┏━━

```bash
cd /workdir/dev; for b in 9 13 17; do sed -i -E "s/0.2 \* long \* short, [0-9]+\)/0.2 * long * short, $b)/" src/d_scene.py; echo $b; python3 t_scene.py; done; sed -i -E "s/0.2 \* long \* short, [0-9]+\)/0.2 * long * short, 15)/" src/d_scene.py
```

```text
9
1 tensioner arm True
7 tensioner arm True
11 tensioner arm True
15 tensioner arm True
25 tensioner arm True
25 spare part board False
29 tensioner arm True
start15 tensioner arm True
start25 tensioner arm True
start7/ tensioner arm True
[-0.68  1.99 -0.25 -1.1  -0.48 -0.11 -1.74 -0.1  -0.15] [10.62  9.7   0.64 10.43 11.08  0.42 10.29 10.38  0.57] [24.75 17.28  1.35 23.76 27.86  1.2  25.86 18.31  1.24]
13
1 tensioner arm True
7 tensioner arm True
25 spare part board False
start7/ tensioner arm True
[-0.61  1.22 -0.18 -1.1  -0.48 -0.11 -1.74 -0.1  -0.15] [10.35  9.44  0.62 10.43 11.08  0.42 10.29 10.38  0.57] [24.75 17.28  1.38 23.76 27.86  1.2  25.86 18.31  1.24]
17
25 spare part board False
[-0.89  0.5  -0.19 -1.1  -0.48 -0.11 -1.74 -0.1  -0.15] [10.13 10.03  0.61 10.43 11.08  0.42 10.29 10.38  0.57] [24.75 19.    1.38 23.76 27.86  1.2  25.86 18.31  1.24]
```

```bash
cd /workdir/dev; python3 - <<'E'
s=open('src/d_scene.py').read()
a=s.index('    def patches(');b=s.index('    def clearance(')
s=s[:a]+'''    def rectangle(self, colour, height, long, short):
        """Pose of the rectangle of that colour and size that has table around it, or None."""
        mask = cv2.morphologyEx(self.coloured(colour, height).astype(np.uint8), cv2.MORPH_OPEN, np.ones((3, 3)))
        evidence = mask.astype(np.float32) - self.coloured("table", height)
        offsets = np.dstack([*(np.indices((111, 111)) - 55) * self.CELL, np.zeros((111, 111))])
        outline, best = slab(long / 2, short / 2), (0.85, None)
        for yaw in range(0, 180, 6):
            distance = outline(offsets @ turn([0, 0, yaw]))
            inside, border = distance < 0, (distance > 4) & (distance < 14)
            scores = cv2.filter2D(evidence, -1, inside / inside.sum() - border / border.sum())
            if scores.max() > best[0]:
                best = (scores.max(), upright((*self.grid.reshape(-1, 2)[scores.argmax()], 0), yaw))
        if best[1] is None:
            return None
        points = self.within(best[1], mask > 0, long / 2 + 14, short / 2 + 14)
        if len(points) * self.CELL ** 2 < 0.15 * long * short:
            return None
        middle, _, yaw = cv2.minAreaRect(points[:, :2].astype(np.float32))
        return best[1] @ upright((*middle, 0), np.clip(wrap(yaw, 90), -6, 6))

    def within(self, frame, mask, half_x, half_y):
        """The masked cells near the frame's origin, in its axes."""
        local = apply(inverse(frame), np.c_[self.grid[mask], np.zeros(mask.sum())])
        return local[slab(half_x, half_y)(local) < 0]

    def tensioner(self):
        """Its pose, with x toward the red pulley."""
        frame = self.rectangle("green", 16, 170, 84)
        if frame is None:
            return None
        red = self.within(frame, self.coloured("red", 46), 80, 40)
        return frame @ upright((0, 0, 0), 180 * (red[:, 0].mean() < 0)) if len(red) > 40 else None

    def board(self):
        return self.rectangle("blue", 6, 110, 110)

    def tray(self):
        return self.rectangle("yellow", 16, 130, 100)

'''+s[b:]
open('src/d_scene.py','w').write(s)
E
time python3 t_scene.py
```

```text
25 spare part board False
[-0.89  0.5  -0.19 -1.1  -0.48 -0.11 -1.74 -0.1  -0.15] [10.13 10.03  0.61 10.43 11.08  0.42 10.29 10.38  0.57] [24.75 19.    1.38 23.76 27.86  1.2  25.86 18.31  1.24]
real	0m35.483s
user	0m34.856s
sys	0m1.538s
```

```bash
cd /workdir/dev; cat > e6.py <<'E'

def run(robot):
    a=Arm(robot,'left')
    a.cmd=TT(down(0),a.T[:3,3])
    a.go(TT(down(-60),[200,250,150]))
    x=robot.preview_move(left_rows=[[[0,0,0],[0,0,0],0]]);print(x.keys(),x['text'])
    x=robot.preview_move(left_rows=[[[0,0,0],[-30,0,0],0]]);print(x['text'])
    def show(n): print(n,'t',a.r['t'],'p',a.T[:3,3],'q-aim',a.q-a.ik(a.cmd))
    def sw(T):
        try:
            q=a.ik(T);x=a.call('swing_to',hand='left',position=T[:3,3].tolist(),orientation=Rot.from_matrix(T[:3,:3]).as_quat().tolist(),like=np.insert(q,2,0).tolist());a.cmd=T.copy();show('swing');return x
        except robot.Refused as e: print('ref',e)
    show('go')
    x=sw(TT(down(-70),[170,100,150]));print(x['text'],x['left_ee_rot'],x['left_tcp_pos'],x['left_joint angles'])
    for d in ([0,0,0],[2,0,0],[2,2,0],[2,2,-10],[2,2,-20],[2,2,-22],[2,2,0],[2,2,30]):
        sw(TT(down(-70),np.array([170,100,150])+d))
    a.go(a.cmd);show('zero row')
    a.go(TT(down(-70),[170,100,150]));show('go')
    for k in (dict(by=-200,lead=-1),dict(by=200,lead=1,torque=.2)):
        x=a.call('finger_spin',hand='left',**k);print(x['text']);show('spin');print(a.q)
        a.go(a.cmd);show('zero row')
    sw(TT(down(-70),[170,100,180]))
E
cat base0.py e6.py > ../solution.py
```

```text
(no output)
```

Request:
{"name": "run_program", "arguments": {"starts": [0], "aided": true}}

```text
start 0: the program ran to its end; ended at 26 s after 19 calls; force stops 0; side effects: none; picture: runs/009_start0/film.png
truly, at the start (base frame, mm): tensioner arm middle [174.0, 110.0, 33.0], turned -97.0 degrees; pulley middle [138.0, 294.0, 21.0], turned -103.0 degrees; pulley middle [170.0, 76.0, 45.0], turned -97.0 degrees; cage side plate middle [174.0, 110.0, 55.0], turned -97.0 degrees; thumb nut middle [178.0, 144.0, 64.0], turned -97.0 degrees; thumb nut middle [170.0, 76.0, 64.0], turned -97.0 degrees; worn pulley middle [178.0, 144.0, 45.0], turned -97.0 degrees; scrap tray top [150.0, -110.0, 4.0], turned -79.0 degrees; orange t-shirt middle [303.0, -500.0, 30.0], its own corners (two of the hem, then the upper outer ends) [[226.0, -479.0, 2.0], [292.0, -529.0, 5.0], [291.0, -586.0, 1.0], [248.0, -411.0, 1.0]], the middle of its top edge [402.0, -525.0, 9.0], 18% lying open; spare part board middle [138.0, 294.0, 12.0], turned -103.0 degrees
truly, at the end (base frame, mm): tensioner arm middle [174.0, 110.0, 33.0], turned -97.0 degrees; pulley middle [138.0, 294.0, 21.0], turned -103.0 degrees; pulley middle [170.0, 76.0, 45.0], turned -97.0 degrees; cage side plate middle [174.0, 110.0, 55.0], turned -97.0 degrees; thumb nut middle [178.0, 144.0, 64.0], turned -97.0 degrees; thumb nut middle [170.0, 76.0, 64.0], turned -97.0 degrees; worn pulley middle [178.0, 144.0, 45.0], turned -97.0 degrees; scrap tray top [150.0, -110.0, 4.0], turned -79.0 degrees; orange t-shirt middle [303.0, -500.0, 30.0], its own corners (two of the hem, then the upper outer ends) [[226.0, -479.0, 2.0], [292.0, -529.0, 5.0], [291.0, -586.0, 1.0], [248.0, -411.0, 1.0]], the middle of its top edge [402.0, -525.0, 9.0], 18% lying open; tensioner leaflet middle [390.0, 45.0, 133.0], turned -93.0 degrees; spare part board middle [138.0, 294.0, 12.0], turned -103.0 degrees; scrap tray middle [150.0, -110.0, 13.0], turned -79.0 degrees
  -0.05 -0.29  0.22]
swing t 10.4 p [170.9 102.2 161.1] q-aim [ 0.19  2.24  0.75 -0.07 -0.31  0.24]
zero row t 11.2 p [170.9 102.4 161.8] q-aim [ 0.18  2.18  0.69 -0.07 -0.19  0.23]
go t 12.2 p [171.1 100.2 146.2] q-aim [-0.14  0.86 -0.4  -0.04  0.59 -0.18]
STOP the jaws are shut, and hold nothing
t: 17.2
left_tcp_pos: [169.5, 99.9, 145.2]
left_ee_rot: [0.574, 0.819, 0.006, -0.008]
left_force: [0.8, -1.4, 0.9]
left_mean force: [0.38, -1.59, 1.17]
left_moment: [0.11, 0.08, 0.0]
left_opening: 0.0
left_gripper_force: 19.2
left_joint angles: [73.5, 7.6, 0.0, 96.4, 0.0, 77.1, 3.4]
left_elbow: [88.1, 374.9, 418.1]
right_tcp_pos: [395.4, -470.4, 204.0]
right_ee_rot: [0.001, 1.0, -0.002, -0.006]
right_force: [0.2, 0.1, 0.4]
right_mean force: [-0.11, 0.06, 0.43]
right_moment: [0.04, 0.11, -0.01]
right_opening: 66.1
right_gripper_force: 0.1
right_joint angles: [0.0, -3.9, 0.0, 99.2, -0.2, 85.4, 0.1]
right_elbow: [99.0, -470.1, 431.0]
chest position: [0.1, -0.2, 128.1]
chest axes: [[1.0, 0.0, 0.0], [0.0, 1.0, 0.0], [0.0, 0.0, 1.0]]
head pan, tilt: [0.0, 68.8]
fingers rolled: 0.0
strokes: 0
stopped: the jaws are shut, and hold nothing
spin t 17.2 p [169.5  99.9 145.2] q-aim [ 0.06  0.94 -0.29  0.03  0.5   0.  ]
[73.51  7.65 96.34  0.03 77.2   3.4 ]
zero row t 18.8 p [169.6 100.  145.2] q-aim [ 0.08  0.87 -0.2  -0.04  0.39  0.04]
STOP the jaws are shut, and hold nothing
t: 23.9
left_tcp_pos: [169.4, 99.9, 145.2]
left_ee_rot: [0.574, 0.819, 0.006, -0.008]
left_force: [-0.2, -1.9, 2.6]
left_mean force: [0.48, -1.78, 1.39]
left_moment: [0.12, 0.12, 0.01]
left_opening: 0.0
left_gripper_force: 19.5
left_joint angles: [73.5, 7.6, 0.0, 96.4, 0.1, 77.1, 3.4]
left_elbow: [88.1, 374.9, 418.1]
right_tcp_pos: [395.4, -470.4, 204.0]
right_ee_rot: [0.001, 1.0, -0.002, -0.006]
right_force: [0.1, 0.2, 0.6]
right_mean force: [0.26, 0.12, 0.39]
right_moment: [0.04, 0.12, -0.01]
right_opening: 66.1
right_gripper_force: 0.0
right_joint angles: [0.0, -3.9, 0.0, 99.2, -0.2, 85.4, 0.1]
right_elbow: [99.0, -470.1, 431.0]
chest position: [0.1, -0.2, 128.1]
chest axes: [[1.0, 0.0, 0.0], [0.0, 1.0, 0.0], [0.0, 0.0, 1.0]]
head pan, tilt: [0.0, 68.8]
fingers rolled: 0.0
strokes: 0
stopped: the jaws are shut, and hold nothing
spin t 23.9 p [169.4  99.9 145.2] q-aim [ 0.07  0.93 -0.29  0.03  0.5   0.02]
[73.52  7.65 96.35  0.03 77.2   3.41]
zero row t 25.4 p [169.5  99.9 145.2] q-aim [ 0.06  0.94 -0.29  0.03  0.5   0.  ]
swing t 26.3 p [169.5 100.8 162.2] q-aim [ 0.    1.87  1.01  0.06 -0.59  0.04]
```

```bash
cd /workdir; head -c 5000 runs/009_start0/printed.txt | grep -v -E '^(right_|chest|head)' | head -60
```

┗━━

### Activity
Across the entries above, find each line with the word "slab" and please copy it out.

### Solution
        outline, best = slab(long / 2, short / 2), (0.85, None)
        return local[slab(half_x, half_y)(local) < 0]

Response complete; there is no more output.